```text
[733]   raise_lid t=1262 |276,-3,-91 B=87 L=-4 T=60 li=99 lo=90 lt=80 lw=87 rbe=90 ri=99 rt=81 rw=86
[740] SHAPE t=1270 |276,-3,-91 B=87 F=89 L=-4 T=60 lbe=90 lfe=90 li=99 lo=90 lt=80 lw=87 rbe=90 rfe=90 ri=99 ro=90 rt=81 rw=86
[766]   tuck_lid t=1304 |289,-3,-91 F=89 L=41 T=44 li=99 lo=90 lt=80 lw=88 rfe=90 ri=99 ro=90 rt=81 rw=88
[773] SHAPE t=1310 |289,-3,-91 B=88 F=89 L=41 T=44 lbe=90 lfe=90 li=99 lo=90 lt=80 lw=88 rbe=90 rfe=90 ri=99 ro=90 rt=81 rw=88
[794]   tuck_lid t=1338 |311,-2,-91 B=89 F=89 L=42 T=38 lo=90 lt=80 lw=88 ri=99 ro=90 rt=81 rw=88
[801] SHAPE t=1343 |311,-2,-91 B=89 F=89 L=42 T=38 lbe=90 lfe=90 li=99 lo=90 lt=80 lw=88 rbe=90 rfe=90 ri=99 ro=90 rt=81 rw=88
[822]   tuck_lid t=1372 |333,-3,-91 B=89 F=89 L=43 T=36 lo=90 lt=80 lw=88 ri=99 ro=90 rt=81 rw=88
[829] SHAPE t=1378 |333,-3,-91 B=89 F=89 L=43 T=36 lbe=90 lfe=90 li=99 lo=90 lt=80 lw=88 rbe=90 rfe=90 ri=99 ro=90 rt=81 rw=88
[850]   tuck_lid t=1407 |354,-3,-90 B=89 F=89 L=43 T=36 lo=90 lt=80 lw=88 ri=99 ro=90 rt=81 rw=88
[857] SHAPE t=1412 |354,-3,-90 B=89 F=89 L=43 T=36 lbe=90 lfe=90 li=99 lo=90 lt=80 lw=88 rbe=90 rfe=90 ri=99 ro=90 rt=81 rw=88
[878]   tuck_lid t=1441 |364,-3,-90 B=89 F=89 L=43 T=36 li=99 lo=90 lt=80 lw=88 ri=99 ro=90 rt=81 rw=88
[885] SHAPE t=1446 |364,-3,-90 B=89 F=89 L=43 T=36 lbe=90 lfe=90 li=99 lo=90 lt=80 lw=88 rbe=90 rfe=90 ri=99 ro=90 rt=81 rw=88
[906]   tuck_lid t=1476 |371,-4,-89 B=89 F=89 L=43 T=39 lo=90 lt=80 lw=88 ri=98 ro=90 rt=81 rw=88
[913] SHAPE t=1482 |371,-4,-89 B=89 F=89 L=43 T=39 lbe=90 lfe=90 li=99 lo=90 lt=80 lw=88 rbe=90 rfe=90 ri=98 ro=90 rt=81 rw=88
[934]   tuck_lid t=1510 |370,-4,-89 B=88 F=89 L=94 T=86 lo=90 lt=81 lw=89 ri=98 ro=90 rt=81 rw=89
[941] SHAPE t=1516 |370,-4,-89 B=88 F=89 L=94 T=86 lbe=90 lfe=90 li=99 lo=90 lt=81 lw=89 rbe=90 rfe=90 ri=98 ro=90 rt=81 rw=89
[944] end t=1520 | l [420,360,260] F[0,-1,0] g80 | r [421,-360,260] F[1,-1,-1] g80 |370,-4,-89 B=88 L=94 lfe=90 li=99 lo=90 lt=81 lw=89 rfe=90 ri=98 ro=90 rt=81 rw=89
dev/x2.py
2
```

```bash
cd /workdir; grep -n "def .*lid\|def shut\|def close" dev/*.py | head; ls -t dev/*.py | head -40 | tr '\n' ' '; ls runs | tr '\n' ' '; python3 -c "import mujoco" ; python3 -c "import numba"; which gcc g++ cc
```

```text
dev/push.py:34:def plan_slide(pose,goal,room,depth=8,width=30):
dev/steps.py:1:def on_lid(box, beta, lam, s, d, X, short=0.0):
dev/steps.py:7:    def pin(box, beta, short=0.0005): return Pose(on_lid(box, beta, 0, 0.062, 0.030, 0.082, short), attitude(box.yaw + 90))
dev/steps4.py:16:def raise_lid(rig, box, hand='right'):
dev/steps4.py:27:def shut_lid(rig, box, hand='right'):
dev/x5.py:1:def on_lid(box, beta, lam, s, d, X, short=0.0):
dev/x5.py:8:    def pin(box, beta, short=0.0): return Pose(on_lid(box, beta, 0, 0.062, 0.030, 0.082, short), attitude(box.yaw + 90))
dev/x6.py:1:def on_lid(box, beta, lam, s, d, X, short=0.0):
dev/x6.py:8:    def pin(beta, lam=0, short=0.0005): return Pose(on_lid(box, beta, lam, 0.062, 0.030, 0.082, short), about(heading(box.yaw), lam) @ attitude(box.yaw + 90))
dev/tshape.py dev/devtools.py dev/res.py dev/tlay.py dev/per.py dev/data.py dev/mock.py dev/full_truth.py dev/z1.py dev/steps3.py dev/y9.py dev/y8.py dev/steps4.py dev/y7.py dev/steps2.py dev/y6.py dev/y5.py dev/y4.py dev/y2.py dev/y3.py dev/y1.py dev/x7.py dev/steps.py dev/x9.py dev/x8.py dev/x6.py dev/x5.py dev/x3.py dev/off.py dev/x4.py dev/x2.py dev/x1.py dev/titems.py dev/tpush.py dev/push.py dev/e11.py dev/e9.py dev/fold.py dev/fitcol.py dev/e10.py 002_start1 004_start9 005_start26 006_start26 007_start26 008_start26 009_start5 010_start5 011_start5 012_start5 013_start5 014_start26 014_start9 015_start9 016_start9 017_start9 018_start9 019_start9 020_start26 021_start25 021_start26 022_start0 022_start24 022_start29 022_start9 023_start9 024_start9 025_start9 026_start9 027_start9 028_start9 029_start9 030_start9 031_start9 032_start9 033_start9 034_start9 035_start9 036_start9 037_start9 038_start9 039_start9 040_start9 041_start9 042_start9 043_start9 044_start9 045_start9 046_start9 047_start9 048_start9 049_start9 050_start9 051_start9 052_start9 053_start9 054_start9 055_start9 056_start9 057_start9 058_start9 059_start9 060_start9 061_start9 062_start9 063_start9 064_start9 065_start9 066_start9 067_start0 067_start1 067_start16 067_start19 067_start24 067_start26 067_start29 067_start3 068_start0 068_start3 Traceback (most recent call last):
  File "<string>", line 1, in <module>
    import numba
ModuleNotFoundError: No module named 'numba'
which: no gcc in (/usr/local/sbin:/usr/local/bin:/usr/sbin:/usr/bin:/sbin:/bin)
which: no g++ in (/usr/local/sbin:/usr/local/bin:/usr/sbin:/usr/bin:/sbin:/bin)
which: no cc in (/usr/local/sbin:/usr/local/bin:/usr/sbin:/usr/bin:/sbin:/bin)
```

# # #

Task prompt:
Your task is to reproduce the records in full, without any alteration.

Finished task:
```text
[733]   raise_lid t=1262 |276,-3,-91 B=87 L=-4 T=60 li=99 lo=90 lt=80 lw=87 rbe=90 ri=99 rt=81 rw=86
[740] SHAPE t=1270 |276,-3,-91 B=87 F=89 L=-4 T=60 lbe=90 lfe=90 li=99 lo=90 lt=80 lw=87 rbe=90 rfe=90 ri=99 ro=90 rt=81 rw=86
[766]   tuck_lid t=1304 |289,-3,-91 F=89 L=41 T=44 li=99 lo=90 lt=80 lw=88 rfe=90 ri=99 ro=90 rt=81 rw=88
[773] SHAPE t=1310 |289,-3,-91 B=88 F=89 L=41 T=44 lbe=90 lfe=90 li=99 lo=90 lt=80 lw=88 rbe=90 rfe=90 ri=99 ro=90 rt=81 rw=88
[794]   tuck_lid t=1338 |311,-2,-91 B=89 F=89 L=42 T=38 lo=90 lt=80 lw=88 ri=99 ro=90 rt=81 rw=88
[801] SHAPE t=1343 |311,-2,-91 B=89 F=89 L=42 T=38 lbe=90 lfe=90 li=99 lo=90 lt=80 lw=88 rbe=90 rfe=90 ri=99 ro=90 rt=81 rw=88
[822]   tuck_lid t=1372 |333,-3,-91 B=89 F=89 L=43 T=36 lo=90 lt=80 lw=88 ri=99 ro=90 rt=81 rw=88
[829] SHAPE t=1378 |333,-3,-91 B=89 F=89 L=43 T=36 lbe=90 lfe=90 li=99 lo=90 lt=80 lw=88 rbe=90 rfe=90 ri=99 ro=90 rt=81 rw=88
[850]   tuck_lid t=1407 |354,-3,-90 B=89 F=89 L=43 T=36 lo=90 lt=80 lw=88 ri=99 ro=90 rt=81 rw=88
[857] SHAPE t=1412 |354,-3,-90 B=89 F=89 L=43 T=36 lbe=90 lfe=90 li=99 lo=90 lt=80 lw=88 rbe=90 rfe=90 ri=99 ro=90 rt=81 rw=88
[878]   tuck_lid t=1441 |364,-3,-90 B=89 F=89 L=43 T=36 li=99 lo=90 lt=80 lw=88 ri=99 ro=90 rt=81 rw=88
[885] SHAPE t=1446 |364,-3,-90 B=89 F=89 L=43 T=36 lbe=90 lfe=90 li=99 lo=90 lt=80 lw=88 rbe=90 rfe=90 ri=99 ro=90 rt=81 rw=88
[906]   tuck_lid t=1476 |371,-4,-89 B=89 F=89 L=43 T=39 lo=90 lt=80 lw=88 ri=98 ro=90 rt=81 rw=88
[913] SHAPE t=1482 |371,-4,-89 B=89 F=89 L=43 T=39 lbe=90 lfe=90 li=99 lo=90 lt=80 lw=88 rbe=90 rfe=90 ri=98 ro=90 rt=81 rw=88
[934]   tuck_lid t=1510 |370,-4,-89 B=88 F=89 L=94 T=86 lo=90 lt=81 lw=89 ri=98 ro=90 rt=81 rw=89
[941] SHAPE t=1516 |370,-4,-89 B=88 F=89 L=94 T=86 lbe=90 lfe=90 li=99 lo=90 lt=81 lw=89 rbe=90 rfe=90 ri=98 ro=90 rt=81 rw=89
[944] end t=1520 | l [420,360,260] F[0,-1,0] g80 | r [421,-360,260] F[1,-1,-1] g80 |370,-4,-89 B=88 L=94 lfe=90 li=99 lo=90 lt=81 lw=89 rfe=90 ri=98 ro=90 rt=81 rw=89
dev/x2.py
2
```

```bash
cd /workdir; grep -n "def .*lid\|def shut\|def close" dev/*.py | head; ls -t dev/*.py | head -40 | tr '\n' ' '; ls runs | tr '\n' ' '; python3 -c "import mujoco" ; python3 -c "import numba"; which gcc g++ cc
```

```text
dev/push.py:34:def plan_slide(pose,goal,room,depth=8,width=30):
dev/steps.py:1:def on_lid(box, beta, lam, s, d, X, short=0.0):
dev/steps.py:7:    def pin(box, beta, short=0.0005): return Pose(on_lid(box, beta, 0, 0.062, 0.030, 0.082, short), attitude(box.yaw + 90))
dev/steps4.py:16:def raise_lid(rig, box, hand='right'):
dev/steps4.py:27:def shut_lid(rig, box, hand='right'):
dev/x5.py:1:def on_lid(box, beta, lam, s, d, X, short=0.0):
dev/x5.py:8:    def pin(box, beta, short=0.0): return Pose(on_lid(box, beta, 0, 0.062, 0.030, 0.082, short), attitude(box.yaw + 90))
dev/x6.py:1:def on_lid(box, beta, lam, s, d, X, short=0.0):
dev/x6.py:8:    def pin(beta, lam=0, short=0.0005): return Pose(on_lid(box, beta, lam, 0.062, 0.030, 0.082, short), about(heading(box.yaw), lam) @ attitude(box.yaw + 90))
dev/tshape.py dev/devtools.py dev/res.py dev/tlay.py dev/per.py dev/data.py dev/mock.py dev/full_truth.py dev/z1.py dev/steps3.py dev/y9.py dev/y8.py dev/steps4.py dev/y7.py dev/steps2.py dev/y6.py dev/y5.py dev/y4.py dev/y2.py dev/y3.py dev/y1.py dev/x7.py dev/steps.py dev/x9.py dev/x8.py dev/x6.py dev/x5.py dev/x3.py dev/off.py dev/x4.py dev/x2.py dev/x1.py dev/titems.py dev/tpush.py dev/push.py dev/e11.py dev/e9.py dev/fold.py dev/fitcol.py dev/e10.py 002_start1 004_start9 005_start26 006_start26 007_start26 008_start26 009_start5 010_start5 011_start5 012_start5 013_start5 014_start26 014_start9 015_start9 016_start9 017_start9 018_start9 019_start9 020_start26 021_start25 021_start26 022_start0 022_start24 022_start29 022_start9 023_start9 024_start9 025_start9 026_start9 027_start9 028_start9 029_start9 030_start9 031_start9 032_start9 033_start9 034_start9 035_start9 036_start9 037_start9 038_start9 039_start9 040_start9 041_start9 042_start9 043_start9 044_start9 045_start9 046_start9 047_start9 048_start9 049_start9 050_start9 051_start9 052_start9 053_start9 054_start9 055_start9 056_start9 057_start9 058_start9 059_start9 060_start9 061_start9 062_start9 063_start9 064_start9 065_start9 066_start9 067_start0 067_start1 067_start16 067_start19 067_start24 067_start26 067_start29 067_start3 068_start0 068_start3 Traceback (most recent call last):
  File "<string>", line 1, in <module>
    import numba
ModuleNotFoundError: No module named 'numba'
which: no gcc in (/usr/local/sbin:/usr/local/bin:/usr/sbin:/usr/bin:/sbin:/bin)
which: no g++ in (/usr/local/sbin:/usr/local/bin:/usr/sbin:/usr/bin:/sbin:/bin)
which: no cc in (/usr/local/sbin:/usr/local/bin:/usr/sbin:/usr/bin:/sbin:/bin)
```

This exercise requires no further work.